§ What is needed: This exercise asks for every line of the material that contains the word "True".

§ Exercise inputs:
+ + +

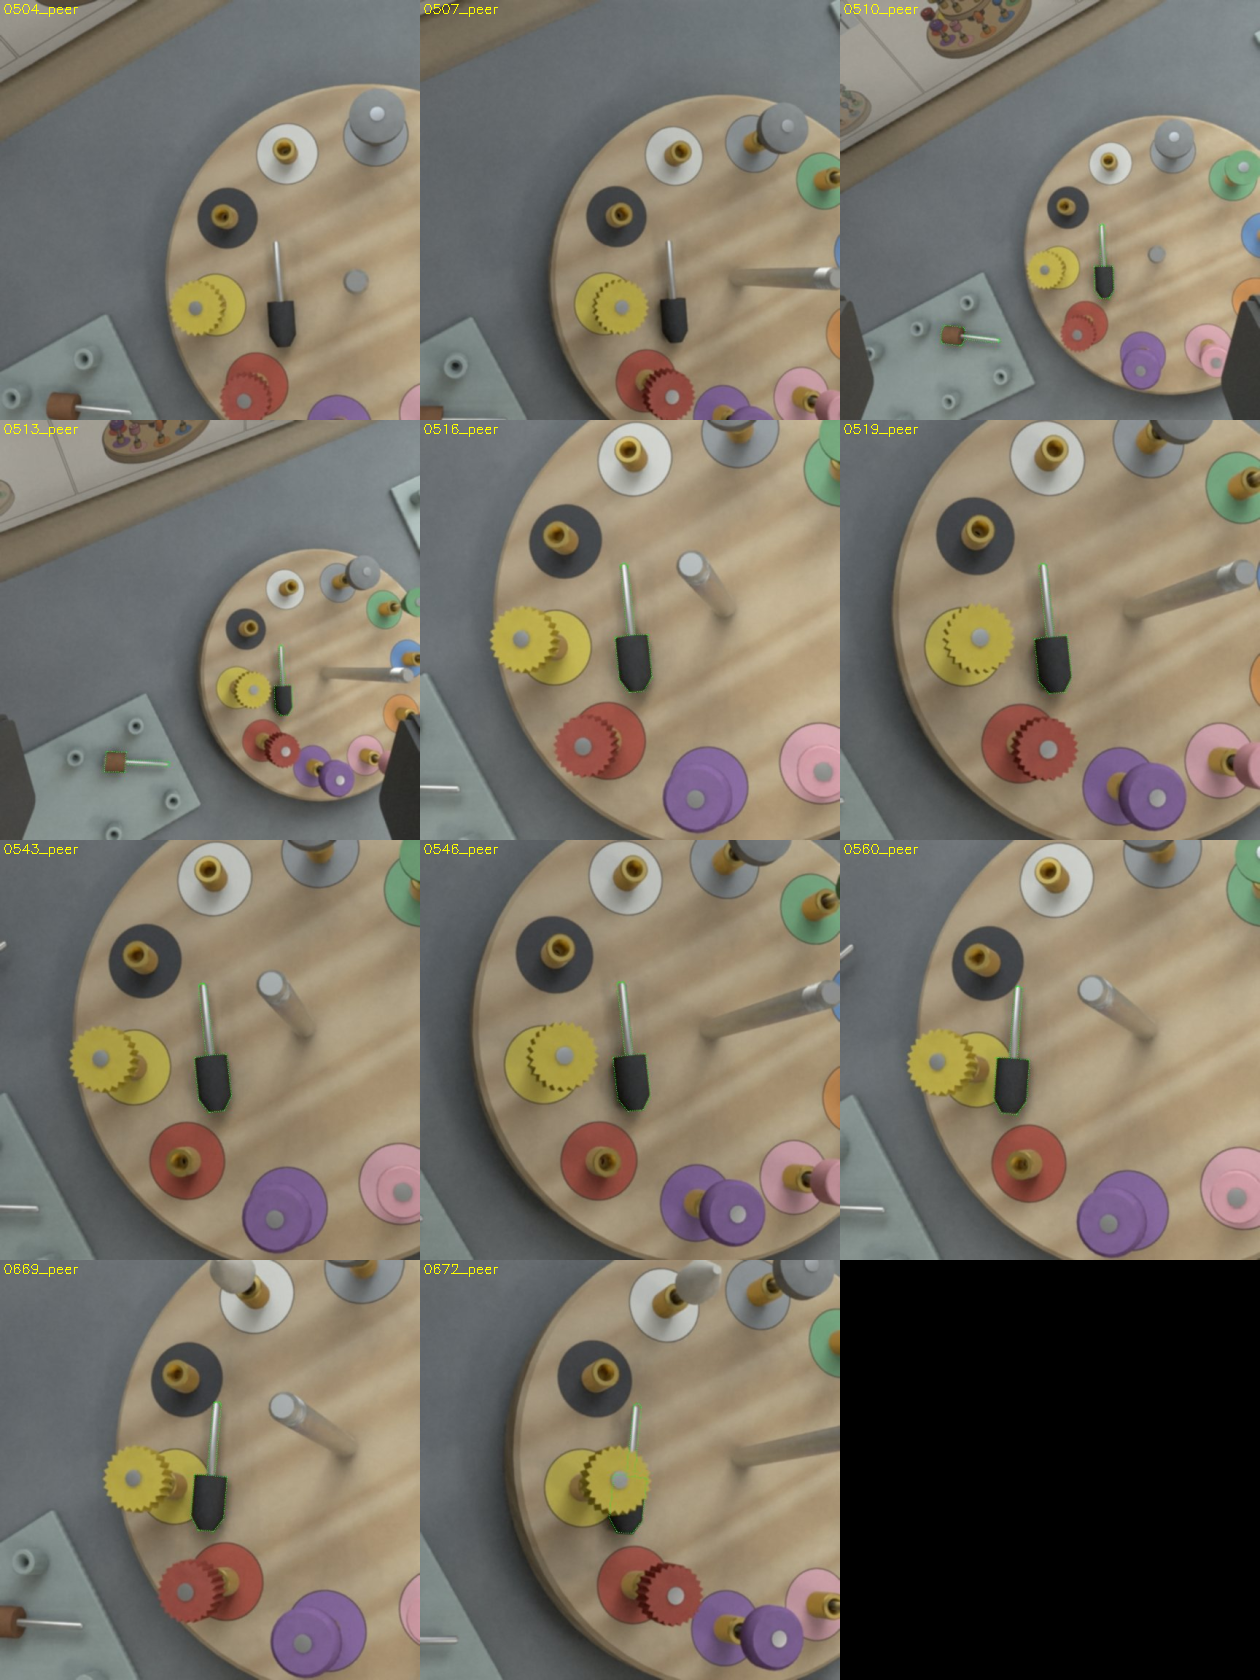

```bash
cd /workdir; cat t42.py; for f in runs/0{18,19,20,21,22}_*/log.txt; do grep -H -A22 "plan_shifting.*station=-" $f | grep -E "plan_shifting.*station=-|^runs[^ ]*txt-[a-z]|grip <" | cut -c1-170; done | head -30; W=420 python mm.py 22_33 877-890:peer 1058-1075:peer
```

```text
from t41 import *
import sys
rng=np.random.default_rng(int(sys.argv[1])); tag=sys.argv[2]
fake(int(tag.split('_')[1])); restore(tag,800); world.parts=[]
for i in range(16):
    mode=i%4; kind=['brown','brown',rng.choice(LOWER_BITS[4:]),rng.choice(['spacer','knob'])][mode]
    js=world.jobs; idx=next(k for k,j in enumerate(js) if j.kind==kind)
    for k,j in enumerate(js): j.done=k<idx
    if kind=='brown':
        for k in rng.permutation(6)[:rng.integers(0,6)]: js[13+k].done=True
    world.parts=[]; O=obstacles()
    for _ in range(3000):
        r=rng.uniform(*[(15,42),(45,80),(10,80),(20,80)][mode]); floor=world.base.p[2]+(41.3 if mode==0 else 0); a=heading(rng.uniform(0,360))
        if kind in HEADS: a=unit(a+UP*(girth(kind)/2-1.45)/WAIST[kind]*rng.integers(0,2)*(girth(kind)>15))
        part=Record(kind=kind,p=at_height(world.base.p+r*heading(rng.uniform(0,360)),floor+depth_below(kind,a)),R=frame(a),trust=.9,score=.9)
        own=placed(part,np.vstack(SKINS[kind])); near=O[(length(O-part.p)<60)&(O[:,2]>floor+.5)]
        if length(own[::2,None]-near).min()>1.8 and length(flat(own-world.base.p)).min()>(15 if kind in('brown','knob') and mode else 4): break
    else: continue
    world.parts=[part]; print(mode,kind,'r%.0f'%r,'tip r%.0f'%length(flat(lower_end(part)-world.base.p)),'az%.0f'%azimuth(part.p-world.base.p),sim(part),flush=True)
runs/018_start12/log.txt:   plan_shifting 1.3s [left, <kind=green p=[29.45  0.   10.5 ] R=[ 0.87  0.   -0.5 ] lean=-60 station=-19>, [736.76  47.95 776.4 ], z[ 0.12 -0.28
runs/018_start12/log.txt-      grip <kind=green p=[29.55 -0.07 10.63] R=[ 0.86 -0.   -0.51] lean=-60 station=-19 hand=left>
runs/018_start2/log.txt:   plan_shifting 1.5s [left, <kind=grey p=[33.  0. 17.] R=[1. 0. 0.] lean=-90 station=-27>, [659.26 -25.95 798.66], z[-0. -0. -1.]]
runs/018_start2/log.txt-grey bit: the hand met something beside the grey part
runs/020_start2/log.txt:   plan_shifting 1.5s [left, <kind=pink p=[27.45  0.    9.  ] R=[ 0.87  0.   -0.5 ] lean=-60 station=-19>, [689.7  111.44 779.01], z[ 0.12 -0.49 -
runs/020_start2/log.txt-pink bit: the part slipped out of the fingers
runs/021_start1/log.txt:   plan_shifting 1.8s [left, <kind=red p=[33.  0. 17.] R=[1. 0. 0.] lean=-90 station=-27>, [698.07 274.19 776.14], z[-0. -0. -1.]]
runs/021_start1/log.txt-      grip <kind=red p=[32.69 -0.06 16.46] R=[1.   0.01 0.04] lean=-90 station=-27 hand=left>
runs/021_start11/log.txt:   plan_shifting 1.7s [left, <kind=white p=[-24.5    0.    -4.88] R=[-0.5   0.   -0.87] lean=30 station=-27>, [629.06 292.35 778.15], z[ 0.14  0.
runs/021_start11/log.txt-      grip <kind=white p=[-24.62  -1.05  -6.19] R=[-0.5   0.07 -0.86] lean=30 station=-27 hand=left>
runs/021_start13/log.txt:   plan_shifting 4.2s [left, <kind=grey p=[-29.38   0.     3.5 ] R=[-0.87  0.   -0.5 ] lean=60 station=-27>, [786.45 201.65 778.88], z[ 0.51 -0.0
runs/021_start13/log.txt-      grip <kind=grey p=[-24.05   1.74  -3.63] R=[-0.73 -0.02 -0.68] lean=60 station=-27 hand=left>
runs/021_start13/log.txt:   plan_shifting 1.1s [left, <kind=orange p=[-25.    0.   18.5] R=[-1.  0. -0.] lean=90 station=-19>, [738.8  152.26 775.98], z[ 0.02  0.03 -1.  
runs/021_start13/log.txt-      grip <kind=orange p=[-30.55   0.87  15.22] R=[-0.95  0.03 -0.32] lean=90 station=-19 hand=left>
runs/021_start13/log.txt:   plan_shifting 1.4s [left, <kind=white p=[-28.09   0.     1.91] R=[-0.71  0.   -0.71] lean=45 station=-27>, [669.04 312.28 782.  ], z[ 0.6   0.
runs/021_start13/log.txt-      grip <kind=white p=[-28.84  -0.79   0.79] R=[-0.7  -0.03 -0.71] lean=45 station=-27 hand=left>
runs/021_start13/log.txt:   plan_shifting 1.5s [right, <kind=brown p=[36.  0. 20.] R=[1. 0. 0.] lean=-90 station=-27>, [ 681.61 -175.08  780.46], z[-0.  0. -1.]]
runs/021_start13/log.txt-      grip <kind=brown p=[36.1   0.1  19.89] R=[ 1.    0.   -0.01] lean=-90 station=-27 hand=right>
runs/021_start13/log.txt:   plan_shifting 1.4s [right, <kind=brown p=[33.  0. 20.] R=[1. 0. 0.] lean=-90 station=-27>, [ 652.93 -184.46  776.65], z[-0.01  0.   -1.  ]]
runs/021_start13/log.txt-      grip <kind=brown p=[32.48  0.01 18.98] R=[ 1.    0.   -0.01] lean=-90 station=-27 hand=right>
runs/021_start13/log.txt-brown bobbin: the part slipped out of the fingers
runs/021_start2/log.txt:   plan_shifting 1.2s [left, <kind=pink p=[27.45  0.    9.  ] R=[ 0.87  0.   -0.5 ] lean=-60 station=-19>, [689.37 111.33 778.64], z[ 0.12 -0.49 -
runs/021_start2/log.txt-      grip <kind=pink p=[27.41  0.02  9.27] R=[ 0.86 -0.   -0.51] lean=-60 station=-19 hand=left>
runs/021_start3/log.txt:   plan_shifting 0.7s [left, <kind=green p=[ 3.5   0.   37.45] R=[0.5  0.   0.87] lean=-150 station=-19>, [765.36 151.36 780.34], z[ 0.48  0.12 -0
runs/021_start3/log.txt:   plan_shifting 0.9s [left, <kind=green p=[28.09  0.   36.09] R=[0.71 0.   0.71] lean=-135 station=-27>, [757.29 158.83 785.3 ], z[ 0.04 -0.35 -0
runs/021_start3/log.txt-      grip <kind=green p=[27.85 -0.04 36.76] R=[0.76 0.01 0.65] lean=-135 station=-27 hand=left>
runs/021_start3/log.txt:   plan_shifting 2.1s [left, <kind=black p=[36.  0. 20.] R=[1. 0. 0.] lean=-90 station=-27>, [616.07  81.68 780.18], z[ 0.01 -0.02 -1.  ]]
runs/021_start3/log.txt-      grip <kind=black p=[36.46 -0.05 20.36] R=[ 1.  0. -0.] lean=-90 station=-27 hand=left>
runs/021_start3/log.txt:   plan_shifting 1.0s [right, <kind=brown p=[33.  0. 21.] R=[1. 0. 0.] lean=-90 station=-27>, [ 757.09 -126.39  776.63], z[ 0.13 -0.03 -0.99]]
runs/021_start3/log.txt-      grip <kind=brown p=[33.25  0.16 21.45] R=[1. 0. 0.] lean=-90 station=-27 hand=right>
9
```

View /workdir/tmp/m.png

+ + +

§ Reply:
        for k in rng.permutation(6)[:rng.integers(0,6)]: js[13+k].done=True
    world.parts=[part]; print(mode,kind,'r%.0f'%r,'tip r%.0f'%length(flat(lower_end(part)-world.base.p)),'az%.0f'%azimuth(part.p-world.base.p),sim(part),flush=True)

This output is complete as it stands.